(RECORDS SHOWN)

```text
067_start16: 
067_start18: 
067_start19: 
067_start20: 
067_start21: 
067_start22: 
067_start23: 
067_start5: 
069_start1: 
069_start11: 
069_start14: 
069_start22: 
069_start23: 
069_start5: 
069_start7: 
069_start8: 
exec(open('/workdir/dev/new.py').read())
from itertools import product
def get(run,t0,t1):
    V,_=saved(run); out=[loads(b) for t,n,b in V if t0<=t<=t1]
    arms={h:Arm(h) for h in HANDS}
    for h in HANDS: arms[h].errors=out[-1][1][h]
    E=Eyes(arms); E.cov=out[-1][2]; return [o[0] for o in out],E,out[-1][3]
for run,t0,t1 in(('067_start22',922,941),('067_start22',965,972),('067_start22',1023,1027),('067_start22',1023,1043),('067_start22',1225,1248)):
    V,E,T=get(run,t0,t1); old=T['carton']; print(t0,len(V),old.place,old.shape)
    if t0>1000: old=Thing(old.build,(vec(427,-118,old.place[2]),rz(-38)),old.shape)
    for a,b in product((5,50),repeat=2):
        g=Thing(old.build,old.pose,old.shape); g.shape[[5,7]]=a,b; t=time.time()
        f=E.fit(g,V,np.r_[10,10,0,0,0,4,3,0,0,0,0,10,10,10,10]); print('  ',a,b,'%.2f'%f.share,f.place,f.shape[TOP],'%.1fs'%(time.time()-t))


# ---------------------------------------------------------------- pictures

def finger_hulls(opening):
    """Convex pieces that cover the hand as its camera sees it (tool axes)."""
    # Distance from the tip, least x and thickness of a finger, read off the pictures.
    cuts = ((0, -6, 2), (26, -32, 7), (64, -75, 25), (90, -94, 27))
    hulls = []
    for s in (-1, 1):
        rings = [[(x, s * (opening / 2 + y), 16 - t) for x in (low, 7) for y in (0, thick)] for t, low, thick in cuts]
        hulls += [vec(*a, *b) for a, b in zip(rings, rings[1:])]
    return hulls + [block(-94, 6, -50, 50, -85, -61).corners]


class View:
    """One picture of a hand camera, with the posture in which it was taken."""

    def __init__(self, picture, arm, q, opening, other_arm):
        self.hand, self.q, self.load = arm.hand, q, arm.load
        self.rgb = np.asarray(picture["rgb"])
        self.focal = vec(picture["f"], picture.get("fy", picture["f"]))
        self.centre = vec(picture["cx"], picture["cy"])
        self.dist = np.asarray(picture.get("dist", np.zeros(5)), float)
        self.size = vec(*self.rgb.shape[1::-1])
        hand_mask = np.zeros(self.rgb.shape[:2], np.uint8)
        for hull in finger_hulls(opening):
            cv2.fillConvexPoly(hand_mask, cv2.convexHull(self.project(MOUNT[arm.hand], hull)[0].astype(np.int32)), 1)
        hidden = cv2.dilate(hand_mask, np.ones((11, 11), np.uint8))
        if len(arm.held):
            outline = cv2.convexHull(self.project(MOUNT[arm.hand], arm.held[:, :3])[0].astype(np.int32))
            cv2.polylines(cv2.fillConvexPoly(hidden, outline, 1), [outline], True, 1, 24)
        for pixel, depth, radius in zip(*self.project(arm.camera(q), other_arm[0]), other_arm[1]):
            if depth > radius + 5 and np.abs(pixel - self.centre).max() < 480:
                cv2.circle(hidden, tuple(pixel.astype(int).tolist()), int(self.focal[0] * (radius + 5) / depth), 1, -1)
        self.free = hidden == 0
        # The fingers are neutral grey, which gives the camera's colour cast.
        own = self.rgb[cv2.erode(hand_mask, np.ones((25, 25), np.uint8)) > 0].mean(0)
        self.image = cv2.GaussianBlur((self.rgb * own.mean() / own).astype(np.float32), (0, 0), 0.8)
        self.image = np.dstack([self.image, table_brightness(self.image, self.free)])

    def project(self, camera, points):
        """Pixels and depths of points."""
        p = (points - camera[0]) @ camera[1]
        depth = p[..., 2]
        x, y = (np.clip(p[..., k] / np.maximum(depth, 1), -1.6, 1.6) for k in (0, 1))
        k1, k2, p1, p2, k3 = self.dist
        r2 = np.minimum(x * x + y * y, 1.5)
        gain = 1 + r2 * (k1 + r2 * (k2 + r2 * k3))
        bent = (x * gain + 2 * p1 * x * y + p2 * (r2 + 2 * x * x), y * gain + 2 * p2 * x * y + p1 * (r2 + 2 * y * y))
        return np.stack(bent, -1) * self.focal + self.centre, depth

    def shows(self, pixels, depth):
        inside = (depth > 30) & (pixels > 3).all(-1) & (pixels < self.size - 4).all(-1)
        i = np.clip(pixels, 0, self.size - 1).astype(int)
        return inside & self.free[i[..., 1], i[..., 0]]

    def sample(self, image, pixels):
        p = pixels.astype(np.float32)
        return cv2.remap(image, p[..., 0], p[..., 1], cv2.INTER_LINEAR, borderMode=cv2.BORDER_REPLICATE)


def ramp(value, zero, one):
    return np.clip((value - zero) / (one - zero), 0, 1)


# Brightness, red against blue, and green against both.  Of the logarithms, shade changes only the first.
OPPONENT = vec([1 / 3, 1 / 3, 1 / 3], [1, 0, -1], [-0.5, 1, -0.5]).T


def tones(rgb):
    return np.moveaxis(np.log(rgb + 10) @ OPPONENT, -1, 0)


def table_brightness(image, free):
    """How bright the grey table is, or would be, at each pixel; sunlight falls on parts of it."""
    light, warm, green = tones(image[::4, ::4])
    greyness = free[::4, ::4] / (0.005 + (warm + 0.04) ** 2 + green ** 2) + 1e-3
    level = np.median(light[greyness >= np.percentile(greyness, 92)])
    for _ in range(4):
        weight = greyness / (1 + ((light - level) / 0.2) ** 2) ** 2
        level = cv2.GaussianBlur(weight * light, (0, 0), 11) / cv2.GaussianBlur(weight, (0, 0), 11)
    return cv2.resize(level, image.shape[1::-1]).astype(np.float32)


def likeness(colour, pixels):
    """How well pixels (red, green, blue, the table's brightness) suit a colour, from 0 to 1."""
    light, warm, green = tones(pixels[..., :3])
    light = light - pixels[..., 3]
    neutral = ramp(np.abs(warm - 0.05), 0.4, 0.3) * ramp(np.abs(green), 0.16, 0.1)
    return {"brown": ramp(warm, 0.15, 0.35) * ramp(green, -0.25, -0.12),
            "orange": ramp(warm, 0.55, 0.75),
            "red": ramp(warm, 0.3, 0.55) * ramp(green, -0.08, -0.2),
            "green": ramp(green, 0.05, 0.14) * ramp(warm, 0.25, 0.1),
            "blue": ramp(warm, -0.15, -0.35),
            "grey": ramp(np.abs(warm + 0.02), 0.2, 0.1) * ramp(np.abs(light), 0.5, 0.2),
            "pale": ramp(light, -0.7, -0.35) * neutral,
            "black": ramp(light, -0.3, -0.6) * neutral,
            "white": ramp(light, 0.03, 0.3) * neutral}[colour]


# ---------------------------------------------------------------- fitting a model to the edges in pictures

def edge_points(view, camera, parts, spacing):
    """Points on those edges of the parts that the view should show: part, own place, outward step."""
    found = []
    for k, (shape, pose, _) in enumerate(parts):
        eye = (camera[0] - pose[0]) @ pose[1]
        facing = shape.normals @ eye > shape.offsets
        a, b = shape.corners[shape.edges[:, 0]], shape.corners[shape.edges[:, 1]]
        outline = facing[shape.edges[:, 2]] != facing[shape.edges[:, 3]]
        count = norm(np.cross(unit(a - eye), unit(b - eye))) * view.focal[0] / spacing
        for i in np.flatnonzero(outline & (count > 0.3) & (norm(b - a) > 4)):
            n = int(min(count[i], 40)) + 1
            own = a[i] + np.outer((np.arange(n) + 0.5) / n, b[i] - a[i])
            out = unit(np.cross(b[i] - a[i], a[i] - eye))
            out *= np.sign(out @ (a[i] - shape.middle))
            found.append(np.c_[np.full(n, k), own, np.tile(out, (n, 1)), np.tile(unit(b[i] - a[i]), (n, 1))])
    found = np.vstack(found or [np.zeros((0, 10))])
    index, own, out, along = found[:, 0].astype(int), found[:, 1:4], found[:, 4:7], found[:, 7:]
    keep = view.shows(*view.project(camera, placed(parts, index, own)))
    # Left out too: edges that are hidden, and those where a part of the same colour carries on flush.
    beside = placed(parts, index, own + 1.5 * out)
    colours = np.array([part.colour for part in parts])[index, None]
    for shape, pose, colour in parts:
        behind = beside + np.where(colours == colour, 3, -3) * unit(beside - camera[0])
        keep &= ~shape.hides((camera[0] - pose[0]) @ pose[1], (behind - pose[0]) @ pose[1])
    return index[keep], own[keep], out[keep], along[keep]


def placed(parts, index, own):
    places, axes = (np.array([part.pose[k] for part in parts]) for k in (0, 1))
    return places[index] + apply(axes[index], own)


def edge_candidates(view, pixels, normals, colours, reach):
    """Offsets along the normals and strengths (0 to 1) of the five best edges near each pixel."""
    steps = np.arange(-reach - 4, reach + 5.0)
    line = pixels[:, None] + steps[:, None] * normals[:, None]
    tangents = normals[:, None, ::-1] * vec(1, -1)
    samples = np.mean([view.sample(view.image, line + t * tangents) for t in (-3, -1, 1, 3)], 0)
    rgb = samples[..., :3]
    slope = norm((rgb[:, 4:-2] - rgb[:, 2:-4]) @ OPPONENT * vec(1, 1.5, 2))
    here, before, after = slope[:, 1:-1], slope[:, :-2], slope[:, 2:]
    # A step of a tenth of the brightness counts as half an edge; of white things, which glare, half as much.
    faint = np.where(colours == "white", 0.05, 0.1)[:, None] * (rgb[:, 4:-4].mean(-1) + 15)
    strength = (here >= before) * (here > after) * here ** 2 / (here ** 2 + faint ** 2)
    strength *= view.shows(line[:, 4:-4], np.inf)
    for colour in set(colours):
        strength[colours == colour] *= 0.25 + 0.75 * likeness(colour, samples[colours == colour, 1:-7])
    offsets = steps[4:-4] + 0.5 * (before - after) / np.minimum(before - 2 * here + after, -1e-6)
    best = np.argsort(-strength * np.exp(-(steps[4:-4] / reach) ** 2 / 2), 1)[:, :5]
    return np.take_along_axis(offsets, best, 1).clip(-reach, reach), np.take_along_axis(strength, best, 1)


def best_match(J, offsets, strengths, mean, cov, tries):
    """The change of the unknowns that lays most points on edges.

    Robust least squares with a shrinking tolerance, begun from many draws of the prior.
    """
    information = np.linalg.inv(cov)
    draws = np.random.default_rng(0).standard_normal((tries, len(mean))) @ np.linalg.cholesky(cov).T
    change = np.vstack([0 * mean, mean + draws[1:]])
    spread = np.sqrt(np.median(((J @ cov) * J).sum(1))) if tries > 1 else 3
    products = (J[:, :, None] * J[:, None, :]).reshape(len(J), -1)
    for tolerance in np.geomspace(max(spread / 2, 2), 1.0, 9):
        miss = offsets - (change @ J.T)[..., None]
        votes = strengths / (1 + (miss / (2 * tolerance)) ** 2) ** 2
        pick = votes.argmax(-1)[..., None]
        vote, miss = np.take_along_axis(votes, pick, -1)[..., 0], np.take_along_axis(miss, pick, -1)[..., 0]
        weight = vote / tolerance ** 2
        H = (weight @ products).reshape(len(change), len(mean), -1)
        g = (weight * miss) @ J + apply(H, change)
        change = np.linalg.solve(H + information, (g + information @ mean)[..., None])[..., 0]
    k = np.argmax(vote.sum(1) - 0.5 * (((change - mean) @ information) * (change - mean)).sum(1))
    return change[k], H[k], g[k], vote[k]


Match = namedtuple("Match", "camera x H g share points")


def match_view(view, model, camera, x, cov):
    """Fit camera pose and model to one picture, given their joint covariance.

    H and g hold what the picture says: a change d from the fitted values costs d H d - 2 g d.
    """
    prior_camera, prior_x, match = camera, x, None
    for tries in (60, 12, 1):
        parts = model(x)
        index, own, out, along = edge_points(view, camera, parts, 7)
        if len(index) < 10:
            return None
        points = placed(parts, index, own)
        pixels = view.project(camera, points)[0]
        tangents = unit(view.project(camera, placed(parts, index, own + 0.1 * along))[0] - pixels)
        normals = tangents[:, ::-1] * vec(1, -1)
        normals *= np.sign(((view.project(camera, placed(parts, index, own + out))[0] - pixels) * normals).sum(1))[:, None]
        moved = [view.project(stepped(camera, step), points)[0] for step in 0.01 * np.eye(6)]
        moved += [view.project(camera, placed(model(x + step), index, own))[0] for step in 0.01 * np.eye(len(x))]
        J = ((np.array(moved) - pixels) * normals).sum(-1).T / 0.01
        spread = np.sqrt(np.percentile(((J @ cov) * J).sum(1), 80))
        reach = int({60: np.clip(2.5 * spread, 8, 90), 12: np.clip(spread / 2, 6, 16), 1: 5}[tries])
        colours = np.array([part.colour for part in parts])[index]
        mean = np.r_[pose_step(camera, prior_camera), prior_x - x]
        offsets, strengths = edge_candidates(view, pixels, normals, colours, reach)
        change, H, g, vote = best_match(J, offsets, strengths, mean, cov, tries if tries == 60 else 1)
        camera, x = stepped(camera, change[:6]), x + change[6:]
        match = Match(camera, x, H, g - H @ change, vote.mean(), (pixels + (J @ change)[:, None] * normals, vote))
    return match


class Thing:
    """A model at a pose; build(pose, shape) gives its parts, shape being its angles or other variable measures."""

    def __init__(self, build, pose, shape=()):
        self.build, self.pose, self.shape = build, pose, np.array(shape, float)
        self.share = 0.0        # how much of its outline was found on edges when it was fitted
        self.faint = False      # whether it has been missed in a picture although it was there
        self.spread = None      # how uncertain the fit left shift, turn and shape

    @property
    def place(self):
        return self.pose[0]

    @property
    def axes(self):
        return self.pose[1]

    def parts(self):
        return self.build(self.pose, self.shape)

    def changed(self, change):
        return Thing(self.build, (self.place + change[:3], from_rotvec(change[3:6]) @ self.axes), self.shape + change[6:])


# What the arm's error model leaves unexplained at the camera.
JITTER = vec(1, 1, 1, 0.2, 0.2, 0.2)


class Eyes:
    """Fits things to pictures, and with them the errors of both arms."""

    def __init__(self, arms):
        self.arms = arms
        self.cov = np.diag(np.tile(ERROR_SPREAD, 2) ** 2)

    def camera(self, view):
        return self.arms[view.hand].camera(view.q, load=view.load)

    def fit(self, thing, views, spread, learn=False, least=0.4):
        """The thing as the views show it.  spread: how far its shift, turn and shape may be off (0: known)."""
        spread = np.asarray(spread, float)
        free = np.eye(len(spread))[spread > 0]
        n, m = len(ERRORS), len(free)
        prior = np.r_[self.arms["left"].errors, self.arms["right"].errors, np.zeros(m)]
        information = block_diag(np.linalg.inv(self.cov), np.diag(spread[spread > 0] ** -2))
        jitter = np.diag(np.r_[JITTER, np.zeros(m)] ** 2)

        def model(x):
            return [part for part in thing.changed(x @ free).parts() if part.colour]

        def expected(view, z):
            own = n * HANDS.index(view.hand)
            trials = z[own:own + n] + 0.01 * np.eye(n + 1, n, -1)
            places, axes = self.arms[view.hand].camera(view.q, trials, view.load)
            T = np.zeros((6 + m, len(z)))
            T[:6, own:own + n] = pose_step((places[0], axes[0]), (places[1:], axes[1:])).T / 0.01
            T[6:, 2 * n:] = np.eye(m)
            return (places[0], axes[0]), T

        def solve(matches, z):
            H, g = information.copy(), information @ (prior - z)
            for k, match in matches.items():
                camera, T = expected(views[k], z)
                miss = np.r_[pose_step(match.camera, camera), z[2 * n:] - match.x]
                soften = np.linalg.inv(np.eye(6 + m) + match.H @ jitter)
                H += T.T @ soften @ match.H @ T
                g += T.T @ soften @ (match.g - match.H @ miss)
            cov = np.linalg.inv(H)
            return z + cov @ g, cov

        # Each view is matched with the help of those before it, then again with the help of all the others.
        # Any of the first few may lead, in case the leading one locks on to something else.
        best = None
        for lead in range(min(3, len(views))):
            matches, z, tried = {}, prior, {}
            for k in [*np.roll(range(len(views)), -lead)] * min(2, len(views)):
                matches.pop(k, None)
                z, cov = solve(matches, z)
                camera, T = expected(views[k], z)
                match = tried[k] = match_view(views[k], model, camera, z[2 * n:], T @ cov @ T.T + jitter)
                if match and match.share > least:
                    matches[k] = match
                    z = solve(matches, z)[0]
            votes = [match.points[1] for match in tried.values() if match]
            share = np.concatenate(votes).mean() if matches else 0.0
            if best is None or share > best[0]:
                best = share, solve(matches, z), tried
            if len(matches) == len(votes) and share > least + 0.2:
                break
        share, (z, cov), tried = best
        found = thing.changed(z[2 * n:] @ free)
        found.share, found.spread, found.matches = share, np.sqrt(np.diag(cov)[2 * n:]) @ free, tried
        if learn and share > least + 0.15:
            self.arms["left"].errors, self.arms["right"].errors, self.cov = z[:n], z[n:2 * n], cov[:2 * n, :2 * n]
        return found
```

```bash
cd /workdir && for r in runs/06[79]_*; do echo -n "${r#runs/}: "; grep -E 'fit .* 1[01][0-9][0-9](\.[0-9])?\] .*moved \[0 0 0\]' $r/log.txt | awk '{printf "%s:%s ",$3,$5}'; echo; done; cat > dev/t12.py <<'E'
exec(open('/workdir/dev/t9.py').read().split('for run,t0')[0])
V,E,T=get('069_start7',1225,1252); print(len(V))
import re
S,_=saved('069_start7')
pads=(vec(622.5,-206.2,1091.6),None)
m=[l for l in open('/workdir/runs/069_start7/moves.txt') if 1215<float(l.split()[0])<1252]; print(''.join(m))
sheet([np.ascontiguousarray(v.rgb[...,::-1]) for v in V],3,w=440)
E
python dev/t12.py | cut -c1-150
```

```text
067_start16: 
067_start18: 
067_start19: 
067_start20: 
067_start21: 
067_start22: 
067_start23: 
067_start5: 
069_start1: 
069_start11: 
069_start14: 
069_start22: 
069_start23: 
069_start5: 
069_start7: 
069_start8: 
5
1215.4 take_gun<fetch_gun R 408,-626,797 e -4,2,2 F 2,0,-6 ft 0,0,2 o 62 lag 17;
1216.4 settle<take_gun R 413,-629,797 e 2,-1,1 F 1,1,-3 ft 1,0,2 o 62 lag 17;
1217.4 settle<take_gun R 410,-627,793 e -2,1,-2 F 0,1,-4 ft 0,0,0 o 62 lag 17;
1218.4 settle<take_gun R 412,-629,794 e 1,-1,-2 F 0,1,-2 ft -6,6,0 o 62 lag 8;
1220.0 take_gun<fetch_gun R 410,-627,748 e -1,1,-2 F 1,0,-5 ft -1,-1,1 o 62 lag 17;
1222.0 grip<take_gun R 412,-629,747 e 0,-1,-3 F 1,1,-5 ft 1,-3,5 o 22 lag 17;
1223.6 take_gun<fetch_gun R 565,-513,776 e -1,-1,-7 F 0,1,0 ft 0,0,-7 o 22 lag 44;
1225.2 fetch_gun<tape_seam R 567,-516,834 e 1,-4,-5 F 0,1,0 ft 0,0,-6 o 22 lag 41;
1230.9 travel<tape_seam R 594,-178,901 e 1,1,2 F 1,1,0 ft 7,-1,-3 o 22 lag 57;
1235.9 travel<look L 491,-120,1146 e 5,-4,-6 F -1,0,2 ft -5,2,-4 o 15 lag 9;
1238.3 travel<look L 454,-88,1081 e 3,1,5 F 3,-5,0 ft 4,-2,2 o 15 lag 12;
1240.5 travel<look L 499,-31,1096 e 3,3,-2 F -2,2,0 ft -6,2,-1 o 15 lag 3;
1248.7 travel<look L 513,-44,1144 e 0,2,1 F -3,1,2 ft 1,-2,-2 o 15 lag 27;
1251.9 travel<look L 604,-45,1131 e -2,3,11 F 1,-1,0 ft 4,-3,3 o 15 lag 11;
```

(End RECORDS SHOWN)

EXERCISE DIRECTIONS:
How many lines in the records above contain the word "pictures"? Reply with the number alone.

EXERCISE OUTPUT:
4